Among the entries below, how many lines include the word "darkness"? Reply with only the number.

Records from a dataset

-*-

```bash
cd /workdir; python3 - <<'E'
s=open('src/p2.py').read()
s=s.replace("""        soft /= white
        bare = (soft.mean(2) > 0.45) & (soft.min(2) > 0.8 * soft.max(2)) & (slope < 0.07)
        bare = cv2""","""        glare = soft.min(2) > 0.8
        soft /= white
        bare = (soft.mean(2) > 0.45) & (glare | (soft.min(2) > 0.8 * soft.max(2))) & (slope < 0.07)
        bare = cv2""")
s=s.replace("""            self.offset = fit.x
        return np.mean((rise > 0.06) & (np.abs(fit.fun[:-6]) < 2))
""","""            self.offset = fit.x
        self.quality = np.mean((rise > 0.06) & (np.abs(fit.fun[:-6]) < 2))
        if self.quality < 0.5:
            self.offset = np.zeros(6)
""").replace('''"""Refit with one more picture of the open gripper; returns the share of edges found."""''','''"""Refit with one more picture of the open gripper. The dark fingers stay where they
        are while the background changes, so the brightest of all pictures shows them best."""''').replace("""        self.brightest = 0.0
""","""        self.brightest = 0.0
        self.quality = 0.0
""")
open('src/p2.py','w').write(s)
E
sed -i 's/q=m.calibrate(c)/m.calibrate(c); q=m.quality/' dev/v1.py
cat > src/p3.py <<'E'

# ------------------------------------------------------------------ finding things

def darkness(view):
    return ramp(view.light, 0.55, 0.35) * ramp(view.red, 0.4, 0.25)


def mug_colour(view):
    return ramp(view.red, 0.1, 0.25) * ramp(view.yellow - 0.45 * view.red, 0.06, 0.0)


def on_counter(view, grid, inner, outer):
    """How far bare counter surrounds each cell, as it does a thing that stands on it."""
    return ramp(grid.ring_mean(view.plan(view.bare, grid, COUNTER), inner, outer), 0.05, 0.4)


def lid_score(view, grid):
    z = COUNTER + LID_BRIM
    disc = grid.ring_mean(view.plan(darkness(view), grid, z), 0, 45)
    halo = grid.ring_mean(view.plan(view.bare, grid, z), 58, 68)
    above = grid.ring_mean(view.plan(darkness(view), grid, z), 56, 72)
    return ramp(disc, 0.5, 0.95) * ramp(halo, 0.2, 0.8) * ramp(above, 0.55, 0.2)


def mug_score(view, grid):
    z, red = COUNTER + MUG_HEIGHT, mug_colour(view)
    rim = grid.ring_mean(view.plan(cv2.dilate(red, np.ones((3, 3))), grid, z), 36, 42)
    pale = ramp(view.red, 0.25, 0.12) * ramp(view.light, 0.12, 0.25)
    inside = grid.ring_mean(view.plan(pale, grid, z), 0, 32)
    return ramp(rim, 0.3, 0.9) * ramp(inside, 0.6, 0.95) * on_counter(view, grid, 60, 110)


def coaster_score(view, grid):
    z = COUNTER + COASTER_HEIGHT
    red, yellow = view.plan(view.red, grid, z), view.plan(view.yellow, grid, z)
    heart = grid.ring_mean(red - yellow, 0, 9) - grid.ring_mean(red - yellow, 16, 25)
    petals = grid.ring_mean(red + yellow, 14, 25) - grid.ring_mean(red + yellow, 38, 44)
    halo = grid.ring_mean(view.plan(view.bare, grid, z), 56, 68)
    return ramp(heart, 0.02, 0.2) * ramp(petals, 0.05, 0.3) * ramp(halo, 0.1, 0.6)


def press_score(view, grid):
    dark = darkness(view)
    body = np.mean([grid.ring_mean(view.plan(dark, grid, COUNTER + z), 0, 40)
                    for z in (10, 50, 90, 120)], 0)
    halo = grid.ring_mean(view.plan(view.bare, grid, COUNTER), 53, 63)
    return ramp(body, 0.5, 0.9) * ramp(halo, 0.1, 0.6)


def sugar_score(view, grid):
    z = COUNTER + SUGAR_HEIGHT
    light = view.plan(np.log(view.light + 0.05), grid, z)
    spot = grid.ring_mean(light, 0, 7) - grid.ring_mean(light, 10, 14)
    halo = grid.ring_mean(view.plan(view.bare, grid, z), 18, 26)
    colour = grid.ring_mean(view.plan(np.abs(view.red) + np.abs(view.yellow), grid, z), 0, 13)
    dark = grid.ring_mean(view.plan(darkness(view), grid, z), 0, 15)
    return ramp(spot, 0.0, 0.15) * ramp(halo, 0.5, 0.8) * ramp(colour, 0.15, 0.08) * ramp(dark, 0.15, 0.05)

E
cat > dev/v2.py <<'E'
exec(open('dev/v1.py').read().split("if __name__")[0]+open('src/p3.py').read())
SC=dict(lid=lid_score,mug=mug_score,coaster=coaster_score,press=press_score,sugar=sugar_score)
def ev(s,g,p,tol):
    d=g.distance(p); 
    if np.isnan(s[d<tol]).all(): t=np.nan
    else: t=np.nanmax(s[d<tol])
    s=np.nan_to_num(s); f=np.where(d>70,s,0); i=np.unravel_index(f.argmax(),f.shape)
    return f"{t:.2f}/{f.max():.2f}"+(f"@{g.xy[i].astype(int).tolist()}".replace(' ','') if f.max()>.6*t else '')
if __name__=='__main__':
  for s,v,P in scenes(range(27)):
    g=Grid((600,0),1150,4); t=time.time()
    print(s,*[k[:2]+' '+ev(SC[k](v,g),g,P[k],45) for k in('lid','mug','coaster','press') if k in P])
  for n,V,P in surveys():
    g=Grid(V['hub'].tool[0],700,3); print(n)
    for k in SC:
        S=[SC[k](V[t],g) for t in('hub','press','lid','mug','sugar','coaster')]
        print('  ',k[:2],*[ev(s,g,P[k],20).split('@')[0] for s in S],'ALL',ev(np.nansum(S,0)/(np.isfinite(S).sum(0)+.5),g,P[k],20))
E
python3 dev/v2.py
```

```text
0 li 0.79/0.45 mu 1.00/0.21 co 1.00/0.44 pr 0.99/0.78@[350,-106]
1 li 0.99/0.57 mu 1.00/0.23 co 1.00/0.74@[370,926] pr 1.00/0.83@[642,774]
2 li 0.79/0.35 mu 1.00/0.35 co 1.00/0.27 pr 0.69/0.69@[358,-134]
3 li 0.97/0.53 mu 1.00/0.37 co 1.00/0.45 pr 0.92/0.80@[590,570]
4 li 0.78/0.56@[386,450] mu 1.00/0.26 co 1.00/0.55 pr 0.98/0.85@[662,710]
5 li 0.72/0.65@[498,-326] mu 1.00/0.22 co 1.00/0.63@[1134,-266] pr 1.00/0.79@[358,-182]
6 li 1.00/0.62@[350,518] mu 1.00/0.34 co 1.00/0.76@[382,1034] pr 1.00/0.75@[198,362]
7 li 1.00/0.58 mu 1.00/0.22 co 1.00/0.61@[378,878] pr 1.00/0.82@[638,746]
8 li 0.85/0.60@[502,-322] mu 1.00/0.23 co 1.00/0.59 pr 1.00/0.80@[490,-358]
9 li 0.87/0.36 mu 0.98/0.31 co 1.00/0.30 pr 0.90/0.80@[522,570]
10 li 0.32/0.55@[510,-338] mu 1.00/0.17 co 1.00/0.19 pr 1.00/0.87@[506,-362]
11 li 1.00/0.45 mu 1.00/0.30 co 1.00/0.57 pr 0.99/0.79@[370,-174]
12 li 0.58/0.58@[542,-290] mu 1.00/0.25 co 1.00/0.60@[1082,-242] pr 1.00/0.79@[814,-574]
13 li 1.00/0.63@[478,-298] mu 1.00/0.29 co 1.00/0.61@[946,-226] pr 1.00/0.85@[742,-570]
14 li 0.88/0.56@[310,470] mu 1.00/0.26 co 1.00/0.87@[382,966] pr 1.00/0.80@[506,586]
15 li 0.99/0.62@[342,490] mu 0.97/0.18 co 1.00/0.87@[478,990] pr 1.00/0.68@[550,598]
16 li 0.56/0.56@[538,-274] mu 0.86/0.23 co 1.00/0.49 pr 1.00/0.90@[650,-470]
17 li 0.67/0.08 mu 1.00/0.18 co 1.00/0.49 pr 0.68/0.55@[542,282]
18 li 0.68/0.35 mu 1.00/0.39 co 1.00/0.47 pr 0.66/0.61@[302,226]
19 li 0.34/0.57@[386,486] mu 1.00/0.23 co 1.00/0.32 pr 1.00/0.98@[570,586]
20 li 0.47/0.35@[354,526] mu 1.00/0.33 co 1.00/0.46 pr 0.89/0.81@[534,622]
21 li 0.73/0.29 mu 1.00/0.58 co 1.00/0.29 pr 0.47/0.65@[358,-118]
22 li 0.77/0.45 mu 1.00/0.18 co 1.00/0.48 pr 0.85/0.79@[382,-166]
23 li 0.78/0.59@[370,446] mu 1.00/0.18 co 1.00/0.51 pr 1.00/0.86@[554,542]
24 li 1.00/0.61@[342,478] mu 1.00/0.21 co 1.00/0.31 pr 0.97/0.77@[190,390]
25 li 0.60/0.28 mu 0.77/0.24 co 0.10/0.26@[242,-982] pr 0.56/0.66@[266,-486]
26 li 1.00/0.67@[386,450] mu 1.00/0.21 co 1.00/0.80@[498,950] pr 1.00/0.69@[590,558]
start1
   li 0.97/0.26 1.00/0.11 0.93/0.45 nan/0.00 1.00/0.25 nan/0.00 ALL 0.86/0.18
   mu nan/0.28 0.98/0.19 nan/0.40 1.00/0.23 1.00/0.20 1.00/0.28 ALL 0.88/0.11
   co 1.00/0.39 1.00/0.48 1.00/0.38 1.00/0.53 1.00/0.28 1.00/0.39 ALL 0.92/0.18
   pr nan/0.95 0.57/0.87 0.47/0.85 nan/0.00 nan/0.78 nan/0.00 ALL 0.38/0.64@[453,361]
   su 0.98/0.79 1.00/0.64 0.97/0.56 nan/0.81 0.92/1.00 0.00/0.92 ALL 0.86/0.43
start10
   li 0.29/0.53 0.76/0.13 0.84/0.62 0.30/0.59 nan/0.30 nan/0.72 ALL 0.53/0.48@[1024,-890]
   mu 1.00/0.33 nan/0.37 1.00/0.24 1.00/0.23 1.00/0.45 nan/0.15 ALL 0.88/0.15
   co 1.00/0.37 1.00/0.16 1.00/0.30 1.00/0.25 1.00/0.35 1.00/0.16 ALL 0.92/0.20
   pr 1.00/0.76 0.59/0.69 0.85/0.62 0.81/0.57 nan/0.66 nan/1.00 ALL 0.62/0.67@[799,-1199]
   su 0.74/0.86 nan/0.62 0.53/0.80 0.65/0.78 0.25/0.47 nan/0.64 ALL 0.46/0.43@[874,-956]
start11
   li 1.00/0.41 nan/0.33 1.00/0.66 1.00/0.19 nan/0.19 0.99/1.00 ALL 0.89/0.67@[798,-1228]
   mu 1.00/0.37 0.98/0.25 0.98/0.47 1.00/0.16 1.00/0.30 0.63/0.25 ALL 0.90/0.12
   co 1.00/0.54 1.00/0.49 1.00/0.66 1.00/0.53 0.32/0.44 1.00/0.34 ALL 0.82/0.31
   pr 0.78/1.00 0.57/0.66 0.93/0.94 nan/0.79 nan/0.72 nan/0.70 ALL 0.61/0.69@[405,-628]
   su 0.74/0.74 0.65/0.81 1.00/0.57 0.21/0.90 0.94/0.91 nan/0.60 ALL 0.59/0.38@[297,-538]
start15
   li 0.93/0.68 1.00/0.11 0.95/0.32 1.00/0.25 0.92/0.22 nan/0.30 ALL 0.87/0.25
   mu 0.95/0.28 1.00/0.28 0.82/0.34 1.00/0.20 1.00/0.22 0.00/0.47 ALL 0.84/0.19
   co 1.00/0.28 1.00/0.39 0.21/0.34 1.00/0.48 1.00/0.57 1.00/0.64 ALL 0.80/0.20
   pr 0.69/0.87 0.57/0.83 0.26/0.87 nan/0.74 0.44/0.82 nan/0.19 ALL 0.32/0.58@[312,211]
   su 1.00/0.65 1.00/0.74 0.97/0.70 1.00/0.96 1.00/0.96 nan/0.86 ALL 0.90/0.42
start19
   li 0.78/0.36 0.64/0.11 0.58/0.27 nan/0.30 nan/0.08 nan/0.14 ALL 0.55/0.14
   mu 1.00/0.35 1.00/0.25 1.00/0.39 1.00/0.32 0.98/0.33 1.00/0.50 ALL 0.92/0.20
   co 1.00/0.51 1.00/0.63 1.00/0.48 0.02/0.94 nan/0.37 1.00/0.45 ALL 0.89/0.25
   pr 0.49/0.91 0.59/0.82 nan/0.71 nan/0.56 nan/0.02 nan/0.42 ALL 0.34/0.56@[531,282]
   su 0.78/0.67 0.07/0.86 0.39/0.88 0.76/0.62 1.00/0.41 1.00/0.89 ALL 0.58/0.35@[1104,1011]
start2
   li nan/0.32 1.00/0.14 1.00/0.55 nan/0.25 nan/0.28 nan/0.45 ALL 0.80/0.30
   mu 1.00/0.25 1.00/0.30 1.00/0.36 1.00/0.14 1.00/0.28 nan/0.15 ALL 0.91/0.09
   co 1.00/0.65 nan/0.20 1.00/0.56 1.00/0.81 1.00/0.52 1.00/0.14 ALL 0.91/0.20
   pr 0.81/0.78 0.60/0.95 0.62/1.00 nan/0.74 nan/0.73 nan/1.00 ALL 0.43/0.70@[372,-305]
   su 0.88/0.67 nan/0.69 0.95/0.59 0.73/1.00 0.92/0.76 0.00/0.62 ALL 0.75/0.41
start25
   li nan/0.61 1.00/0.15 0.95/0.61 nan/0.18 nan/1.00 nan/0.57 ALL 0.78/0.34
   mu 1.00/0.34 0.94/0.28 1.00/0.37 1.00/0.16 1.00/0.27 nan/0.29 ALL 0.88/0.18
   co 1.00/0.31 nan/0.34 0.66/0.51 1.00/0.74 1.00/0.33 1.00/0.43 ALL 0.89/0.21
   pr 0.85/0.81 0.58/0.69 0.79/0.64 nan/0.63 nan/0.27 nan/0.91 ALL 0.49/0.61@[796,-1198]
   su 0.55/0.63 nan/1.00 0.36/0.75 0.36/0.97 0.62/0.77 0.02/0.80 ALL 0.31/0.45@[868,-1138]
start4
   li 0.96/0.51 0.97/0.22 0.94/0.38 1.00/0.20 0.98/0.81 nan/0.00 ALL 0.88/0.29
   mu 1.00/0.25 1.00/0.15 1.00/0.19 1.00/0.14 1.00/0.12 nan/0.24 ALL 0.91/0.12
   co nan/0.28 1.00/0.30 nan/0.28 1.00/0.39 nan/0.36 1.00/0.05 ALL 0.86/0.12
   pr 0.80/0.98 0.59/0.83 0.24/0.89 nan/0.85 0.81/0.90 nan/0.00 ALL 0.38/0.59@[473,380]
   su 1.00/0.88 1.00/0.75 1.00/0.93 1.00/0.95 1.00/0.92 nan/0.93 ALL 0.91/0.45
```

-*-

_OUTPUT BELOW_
5